Flip houses and $5 lattes
Jubilee’s best sales come early in the month, when customers’ Snap (Supplemental Nutrition Assistance Program) debit cards are topped up, Jackson says. Sales then decline and the market relies on higher income customers to maintain its revenue. Someone who stops across the street at Lalo’s — another Mission Waco property that’s rented from a restaurant — for a latte or $5 iced horchata might head to Jubilee for a few missing recipe items and also buy a pot of local honey.
On a quiet Friday morning in March, Jimmy Dorell, pastor and semi-retired founder of Mission Waco, stops frequently to talk with people who walk through Jubilee’s doors.
Dorrell has earned the community’s trust after years of living in the same neighborhood the nonprofit has always served. But these days, Dorrell fears that if the market becomes too reliant on wealthier buyers, the mission of serving those already in the community could become more difficult.
Gentrification is already progressing north of Waco; Scroll through Zillow and there’s no shortage of newly built inverted homes and square townhouses for sale. And Jubilee is just a mile and a half from Joanna Gaines’ Chip and Magnolia Market – Waco’s top tourist destination. Groceries alone will not keep residents in their homes if rents and property values increase.
The sheer difficulty of keeping a community grocery store in operation is evident from a series of failed attempts elsewhere.
In 2013, a well-established food bank in Philadelphia opened a nonprofit grocery store called Fare & Square in the low-income suburb of Chester, offering cash back on purchases of fresh fruits and vegetables. It has garnered national attention as a model for addressing food insecurity. Five years later, the food bank leased the property to a supermarket chain. Residents no longer benefit from the additional discounts. Philabundance, the nonprofit organization that owns the market, declined to comment.
This year, Community Food Market, another mission-focused community grocery store in a food desert in Oakland, Calif., closed three years after it opened, again leaving residents struggling to access fresh food.
Other initiatives never even saw the light of day. After no business applied for a $3 million grant offered by the Dallas City Council to open a grocery store in a South Dallas food desert, the nonprofit City Square hatched a plan to a store in the area modeled after Jubilee But, for now plans have stalled.
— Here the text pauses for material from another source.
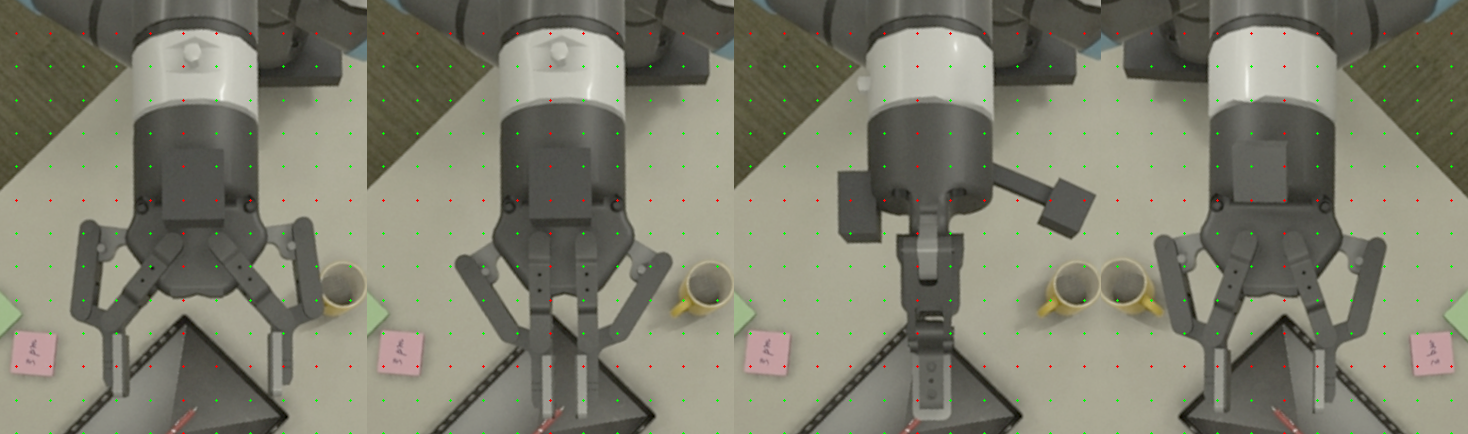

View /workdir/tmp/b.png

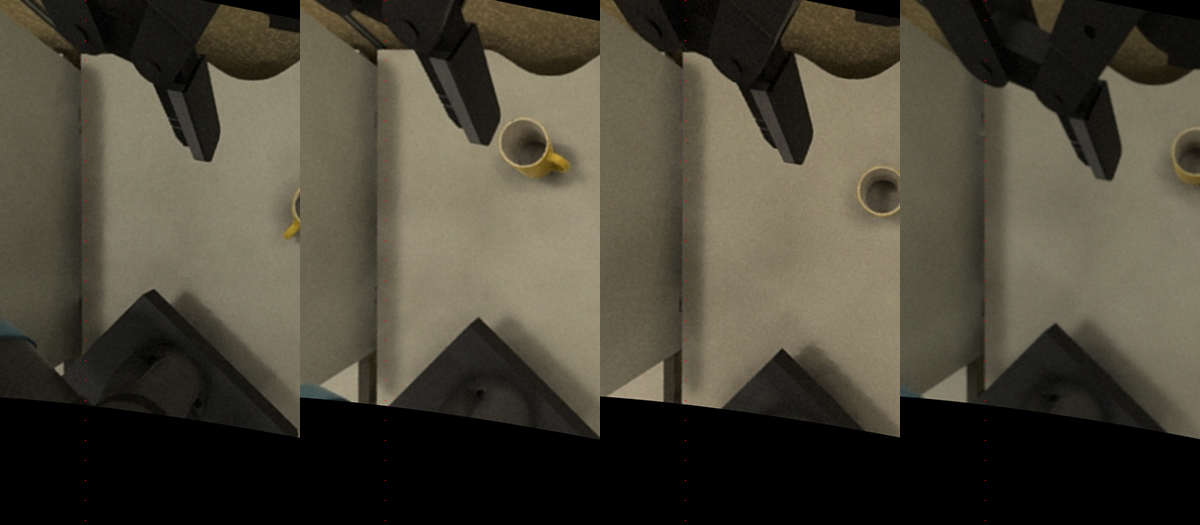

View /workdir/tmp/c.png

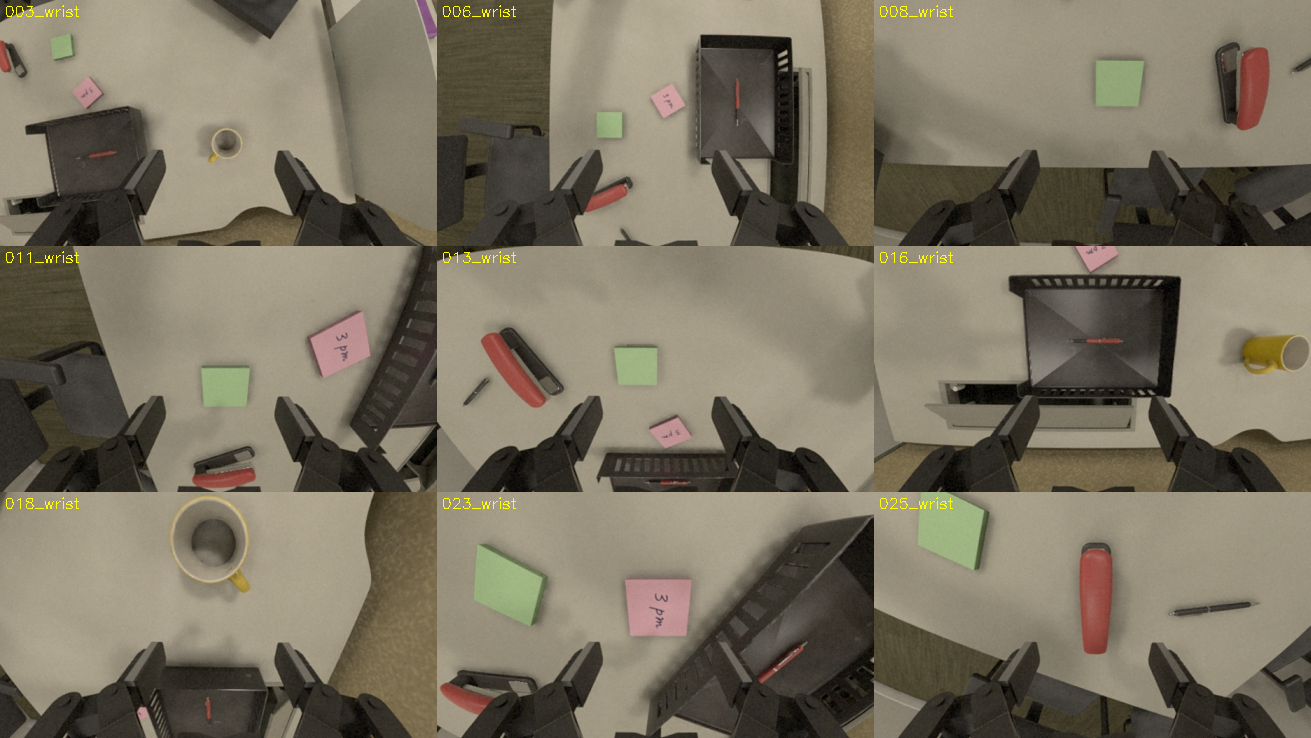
In the United States, lack of access to food is a political choice, says Raj Patel, a food systems researcher at the University of Texas at Austin. “Food deserts are unnatural,” says Patel. “They are man-made and in some cases very intentional in low-income communities of color.”
Solving them requires systemic change, he says, ranging from a higher minimum wage to better public transit that would make food more accessible. Until then, low wages are at the mercy of the markets. He points to a 2011 initiative led by then-First Lady Michelle Obama, who announced that a number of chains, including Walmart, would participate in a plan to operate stores in food deserts. In 2016, without a binding commitment to maintain these stores, the chain closed hundreds of stores, sometimes creating new food deserts in its wake.
No one can predict how long Jubilee will be able to successfully serve the community. When the market started, Dorrell says, it didn’t have a five-year plan. But five years later, residents say Jubilee has given their neighborhood the transformation they wanted to see.
“The first time I came here it was like you didn’t know him, but I felt welcome,” Henry said. The area looked and felt unsafe, he adds. “It’s all gone. Jubilee cleaned that up. It has been a blessing.